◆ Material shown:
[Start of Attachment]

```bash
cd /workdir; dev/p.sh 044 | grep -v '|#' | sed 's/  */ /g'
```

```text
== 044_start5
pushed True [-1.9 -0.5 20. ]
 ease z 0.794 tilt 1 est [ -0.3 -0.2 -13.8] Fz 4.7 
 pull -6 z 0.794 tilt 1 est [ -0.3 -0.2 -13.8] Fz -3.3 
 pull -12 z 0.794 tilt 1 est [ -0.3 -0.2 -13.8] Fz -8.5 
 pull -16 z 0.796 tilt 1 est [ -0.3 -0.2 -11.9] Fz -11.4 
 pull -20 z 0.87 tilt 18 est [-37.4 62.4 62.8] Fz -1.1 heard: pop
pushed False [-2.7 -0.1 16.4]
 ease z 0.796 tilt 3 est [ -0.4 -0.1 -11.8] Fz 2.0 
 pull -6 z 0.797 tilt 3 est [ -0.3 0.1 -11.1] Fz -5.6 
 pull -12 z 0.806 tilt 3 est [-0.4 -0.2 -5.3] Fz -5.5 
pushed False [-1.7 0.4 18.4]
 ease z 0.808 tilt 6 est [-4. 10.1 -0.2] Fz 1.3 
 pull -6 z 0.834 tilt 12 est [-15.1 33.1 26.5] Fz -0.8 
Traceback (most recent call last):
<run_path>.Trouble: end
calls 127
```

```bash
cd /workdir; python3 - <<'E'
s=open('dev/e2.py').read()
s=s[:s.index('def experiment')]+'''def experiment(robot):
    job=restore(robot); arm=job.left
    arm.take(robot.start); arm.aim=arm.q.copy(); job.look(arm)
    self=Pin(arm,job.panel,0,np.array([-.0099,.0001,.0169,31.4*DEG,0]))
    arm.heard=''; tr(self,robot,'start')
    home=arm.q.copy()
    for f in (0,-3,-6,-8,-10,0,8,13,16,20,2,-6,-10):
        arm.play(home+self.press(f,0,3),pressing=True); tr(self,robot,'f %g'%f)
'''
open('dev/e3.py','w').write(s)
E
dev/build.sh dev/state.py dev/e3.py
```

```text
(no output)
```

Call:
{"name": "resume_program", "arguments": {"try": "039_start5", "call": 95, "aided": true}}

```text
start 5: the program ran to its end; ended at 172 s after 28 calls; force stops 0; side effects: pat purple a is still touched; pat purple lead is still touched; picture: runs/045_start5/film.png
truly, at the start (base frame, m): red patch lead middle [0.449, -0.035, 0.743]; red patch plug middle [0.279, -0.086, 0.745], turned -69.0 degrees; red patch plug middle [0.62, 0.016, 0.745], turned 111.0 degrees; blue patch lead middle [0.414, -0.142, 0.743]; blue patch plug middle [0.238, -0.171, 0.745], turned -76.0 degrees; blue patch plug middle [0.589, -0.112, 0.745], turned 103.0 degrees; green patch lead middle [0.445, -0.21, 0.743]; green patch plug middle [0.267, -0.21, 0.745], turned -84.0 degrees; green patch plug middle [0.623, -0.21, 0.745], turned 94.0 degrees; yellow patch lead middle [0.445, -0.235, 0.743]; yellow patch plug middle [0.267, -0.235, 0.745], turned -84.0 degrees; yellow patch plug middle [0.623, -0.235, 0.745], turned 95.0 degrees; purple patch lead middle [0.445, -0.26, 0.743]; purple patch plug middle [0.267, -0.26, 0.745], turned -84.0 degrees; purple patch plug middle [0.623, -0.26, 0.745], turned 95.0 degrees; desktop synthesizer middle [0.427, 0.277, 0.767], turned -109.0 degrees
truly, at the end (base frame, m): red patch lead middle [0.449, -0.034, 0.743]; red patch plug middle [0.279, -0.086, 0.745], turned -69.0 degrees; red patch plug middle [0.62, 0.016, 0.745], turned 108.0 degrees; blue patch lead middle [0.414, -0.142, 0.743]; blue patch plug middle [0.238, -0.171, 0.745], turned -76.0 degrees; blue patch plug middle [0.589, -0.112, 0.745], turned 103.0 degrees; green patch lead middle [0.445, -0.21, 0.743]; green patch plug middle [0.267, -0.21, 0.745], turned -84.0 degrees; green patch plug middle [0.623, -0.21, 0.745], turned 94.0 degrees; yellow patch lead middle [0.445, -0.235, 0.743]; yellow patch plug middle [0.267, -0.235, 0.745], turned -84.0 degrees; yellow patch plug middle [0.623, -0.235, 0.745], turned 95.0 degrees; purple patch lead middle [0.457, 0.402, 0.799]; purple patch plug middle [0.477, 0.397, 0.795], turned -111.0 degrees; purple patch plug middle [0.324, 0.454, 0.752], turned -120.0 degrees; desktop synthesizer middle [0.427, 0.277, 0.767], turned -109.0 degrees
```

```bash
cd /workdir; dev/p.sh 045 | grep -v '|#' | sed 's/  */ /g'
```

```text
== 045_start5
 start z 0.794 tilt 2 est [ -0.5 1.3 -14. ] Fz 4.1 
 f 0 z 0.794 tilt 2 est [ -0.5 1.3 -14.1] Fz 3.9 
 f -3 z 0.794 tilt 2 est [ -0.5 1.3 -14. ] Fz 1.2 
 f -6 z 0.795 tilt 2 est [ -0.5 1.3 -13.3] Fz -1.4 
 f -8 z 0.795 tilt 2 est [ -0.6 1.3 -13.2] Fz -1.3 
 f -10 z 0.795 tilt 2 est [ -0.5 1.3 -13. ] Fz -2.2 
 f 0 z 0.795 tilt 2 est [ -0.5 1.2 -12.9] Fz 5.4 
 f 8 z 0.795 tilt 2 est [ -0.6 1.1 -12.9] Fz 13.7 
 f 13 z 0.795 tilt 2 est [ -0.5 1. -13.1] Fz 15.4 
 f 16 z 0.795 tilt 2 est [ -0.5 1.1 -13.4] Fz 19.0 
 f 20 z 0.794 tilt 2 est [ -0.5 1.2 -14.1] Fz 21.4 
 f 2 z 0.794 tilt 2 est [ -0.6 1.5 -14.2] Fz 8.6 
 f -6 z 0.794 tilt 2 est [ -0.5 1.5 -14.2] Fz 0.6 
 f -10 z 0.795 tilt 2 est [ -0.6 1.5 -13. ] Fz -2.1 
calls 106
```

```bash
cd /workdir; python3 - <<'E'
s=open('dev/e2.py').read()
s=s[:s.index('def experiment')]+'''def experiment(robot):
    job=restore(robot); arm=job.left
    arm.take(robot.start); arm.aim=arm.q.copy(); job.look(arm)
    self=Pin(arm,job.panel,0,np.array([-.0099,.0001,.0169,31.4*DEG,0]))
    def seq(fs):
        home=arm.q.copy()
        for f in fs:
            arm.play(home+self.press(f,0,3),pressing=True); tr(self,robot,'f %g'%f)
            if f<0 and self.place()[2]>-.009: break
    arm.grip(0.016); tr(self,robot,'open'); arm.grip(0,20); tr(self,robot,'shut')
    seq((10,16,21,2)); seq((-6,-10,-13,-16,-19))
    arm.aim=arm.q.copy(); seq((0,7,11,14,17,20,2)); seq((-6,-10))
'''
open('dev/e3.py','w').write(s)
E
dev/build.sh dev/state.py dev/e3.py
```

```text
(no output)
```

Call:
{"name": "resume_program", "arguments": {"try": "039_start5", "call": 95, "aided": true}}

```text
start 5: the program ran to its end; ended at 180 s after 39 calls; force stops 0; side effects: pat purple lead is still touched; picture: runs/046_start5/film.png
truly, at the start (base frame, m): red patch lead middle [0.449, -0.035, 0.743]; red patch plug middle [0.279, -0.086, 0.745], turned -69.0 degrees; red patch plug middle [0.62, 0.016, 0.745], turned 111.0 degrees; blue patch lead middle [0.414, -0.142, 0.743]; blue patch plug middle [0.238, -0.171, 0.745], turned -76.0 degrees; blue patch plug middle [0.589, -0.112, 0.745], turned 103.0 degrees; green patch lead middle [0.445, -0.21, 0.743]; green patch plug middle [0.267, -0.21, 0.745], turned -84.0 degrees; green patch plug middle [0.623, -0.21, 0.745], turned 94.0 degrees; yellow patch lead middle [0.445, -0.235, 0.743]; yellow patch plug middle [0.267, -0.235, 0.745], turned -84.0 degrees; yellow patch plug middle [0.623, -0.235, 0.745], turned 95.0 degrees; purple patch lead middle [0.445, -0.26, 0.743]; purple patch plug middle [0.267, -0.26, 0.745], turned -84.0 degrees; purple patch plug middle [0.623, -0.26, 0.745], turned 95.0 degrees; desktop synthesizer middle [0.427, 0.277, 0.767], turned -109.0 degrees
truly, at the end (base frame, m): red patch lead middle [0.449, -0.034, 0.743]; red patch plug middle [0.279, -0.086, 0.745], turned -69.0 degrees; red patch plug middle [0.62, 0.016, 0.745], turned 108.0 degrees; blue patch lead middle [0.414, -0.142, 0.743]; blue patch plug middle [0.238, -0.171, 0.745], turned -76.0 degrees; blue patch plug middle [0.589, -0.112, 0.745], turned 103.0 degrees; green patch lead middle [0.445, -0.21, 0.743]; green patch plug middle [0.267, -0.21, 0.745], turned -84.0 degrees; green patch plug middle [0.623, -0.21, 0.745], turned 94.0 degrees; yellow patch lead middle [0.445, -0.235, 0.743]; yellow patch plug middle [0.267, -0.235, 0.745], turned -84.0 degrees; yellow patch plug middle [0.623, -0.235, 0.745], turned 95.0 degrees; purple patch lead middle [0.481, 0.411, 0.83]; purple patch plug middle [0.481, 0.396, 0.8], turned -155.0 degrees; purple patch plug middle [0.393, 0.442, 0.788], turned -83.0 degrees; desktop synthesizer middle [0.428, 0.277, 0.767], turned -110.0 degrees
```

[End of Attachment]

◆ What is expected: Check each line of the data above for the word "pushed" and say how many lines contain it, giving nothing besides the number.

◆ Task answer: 3